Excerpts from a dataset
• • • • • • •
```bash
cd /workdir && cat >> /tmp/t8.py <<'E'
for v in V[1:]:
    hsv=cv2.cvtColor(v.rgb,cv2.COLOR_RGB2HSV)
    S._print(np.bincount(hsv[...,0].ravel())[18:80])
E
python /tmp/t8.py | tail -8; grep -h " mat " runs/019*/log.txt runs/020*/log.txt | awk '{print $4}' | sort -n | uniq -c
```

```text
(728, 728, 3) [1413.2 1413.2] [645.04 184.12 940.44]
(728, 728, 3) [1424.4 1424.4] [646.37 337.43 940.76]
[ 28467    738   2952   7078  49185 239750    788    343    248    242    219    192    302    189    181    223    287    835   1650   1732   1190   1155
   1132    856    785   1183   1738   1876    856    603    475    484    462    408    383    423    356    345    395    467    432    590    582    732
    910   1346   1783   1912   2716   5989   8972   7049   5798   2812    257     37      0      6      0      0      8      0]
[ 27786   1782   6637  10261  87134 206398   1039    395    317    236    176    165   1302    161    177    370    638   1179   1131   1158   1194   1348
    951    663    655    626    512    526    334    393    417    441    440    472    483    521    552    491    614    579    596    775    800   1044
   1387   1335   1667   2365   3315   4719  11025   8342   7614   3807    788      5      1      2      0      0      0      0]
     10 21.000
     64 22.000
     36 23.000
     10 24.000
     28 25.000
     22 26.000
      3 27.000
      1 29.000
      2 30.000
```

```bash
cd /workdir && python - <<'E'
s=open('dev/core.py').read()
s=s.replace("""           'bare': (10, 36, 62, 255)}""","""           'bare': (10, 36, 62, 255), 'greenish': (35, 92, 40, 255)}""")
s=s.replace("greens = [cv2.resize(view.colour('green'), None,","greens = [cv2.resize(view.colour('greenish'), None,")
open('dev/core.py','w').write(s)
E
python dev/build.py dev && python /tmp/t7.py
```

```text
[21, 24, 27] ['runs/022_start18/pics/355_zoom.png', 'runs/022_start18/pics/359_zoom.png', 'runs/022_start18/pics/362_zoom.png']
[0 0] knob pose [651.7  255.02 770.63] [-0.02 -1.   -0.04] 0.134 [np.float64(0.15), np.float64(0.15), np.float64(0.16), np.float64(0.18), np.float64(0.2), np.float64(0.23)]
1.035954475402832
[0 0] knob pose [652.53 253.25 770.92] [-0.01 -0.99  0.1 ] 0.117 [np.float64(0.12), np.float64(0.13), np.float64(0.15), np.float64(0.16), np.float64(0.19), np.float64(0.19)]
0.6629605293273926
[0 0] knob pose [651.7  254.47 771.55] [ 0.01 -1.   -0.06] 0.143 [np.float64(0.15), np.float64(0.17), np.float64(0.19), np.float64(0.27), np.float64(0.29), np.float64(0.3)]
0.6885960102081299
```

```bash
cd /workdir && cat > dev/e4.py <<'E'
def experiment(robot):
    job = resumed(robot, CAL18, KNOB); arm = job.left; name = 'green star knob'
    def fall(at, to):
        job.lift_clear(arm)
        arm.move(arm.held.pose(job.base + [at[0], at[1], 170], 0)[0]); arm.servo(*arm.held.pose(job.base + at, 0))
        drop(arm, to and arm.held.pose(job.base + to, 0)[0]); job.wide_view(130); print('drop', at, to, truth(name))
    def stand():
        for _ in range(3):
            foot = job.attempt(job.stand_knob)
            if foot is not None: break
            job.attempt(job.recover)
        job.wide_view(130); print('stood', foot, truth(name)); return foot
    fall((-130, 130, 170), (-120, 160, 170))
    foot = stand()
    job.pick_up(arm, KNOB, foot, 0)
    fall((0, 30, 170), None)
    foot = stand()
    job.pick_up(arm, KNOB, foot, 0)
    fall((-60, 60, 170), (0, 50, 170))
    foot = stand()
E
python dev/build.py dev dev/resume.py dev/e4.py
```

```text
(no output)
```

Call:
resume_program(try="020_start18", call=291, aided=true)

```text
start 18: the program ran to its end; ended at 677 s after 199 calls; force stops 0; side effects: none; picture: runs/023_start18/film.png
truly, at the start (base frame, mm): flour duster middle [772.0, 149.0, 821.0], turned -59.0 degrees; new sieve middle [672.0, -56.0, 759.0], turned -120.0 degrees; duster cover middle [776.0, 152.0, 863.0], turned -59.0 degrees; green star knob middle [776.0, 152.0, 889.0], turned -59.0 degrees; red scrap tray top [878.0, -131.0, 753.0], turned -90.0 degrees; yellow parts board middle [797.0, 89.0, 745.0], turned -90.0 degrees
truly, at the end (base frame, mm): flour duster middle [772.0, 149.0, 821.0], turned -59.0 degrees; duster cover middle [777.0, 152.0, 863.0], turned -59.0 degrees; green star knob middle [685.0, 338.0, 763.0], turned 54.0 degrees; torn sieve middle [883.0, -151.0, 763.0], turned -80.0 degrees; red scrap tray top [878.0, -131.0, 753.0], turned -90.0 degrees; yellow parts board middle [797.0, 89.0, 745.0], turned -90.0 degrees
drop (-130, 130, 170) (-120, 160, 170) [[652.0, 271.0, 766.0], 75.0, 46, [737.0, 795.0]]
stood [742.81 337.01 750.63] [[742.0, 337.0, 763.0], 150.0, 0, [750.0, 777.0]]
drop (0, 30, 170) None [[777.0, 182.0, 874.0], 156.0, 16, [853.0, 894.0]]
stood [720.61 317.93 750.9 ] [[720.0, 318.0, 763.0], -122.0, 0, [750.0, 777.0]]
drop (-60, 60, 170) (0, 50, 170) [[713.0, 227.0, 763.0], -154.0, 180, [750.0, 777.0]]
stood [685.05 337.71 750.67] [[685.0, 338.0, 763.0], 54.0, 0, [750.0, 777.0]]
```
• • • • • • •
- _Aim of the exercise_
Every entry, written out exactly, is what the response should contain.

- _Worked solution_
```bash
cd /workdir && cat >> /tmp/t8.py <<'E'
for v in V[1:]:
    hsv=cv2.cvtColor(v.rgb,cv2.COLOR_RGB2HSV)
    S._print(np.bincount(hsv[...,0].ravel())[18:80])
E
python /tmp/t8.py | tail -8; grep -h " mat " runs/019*/log.txt runs/020*/log.txt | awk '{print $4}' | sort -n | uniq -c
```

```text
(728, 728, 3) [1413.2 1413.2] [645.04 184.12 940.44]
(728, 728, 3) [1424.4 1424.4] [646.37 337.43 940.76]
[ 28467    738   2952   7078  49185 239750    788    343    248    242    219    192    302    189    181    223    287    835   1650   1732   1190   1155
   1132    856    785   1183   1738   1876    856    603    475    484    462    408    383    423    356    345    395    467    432    590    582    732
    910   1346   1783   1912   2716   5989   8972   7049   5798   2812    257     37      0      6      0      0      8      0]
[ 27786   1782   6637  10261  87134 206398   1039    395    317    236    176    165   1302    161    177    370    638   1179   1131   1158   1194   1348
    951    663    655    626    512    526    334    393    417    441    440    472    483    521    552    491    614    579    596    775    800   1044
   1387   1335   1667   2365   3315   4719  11025   8342   7614   3807    788      5      1      2      0      0      0      0]
     10 21.000
     64 22.000
     36 23.000
     10 24.000
     28 25.000
     22 26.000
      3 27.000
      1 29.000
      2 30.000
```

```bash
cd /workdir && python - <<'E'
s=open('dev/core.py').read()
s=s.replace("""           'bare': (10, 36, 62, 255)}""","""           'bare': (10, 36, 62, 255), 'greenish': (35, 92, 40, 255)}""")
s=s.replace("greens = [cv2.resize(view.colour('green'), None,","greens = [cv2.resize(view.colour('greenish'), None,")
open('dev/core.py','w').write(s)
E
python dev/build.py dev && python /tmp/t7.py
```

```text
[21, 24, 27] ['runs/022_start18/pics/355_zoom.png', 'runs/022_start18/pics/359_zoom.png', 'runs/022_start18/pics/362_zoom.png']
[0 0] knob pose [651.7  255.02 770.63] [-0.02 -1.   -0.04] 0.134 [np.float64(0.15), np.float64(0.15), np.float64(0.16), np.float64(0.18), np.float64(0.2), np.float64(0.23)]
1.035954475402832
[0 0] knob pose [652.53 253.25 770.92] [-0.01 -0.99  0.1 ] 0.117 [np.float64(0.12), np.float64(0.13), np.float64(0.15), np.float64(0.16), np.float64(0.19), np.float64(0.19)]
0.6629605293273926
[0 0] knob pose [651.7  254.47 771.55] [ 0.01 -1.   -0.06] 0.143 [np.float64(0.15), np.float64(0.17), np.float64(0.19), np.float64(0.27), np.float64(0.29), np.float64(0.3)]
0.6885960102081299
```

```bash
cd /workdir && cat > dev/e4.py <<'E'
def experiment(robot):
    job = resumed(robot, CAL18, KNOB); arm = job.left; name = 'green star knob'
    def fall(at, to):
        job.lift_clear(arm)
        arm.move(arm.held.pose(job.base + [at[0], at[1], 170], 0)[0]); arm.servo(*arm.held.pose(job.base + at, 0))
        drop(arm, to and arm.held.pose(job.base + to, 0)[0]); job.wide_view(130); print('drop', at, to, truth(name))
    def stand():
        for _ in range(3):
            foot = job.attempt(job.stand_knob)
            if foot is not None: break
            job.attempt(job.recover)
        job.wide_view(130); print('stood', foot, truth(name)); return foot
    fall((-130, 130, 170), (-120, 160, 170))
    foot = stand()
    job.pick_up(arm, KNOB, foot, 0)
    fall((0, 30, 170), None)
    foot = stand()
    job.pick_up(arm, KNOB, foot, 0)
    fall((-60, 60, 170), (0, 50, 170))
    foot = stand()
E
python dev/build.py dev dev/resume.py dev/e4.py
```

```text
(no output)
```

Call:
resume_program(try="020_start18", call=291, aided=true)

```text
start 18: the program ran to its end; ended at 677 s after 199 calls; force stops 0; side effects: none; picture: runs/023_start18/film.png
truly, at the start (base frame, mm): flour duster middle [772.0, 149.0, 821.0], turned -59.0 degrees; new sieve middle [672.0, -56.0, 759.0], turned -120.0 degrees; duster cover middle [776.0, 152.0, 863.0], turned -59.0 degrees; green star knob middle [776.0, 152.0, 889.0], turned -59.0 degrees; red scrap tray top [878.0, -131.0, 753.0], turned -90.0 degrees; yellow parts board middle [797.0, 89.0, 745.0], turned -90.0 degrees
truly, at the end (base frame, mm): flour duster middle [772.0, 149.0, 821.0], turned -59.0 degrees; duster cover middle [777.0, 152.0, 863.0], turned -59.0 degrees; green star knob middle [685.0, 338.0, 763.0], turned 54.0 degrees; torn sieve middle [883.0, -151.0, 763.0], turned -80.0 degrees; red scrap tray top [878.0, -131.0, 753.0], turned -90.0 degrees; yellow parts board middle [797.0, 89.0, 745.0], turned -90.0 degrees
drop (-130, 130, 170) (-120, 160, 170) [[652.0, 271.0, 766.0], 75.0, 46, [737.0, 795.0]]
stood [742.81 337.01 750.63] [[742.0, 337.0, 763.0], 150.0, 0, [750.0, 777.0]]
drop (0, 30, 170) None [[777.0, 182.0, 874.0], 156.0, 16, [853.0, 894.0]]
stood [720.61 317.93 750.9 ] [[720.0, 318.0, 763.0], -122.0, 0, [750.0, 777.0]]
drop (-60, 60, 170) (0, 50, 170) [[713.0, 227.0, 763.0], -154.0, 180, [750.0, 777.0]]
stood [685.05 337.71 750.67] [[685.0, 338.0, 763.0], 54.0, 0, [750.0, 777.0]]
```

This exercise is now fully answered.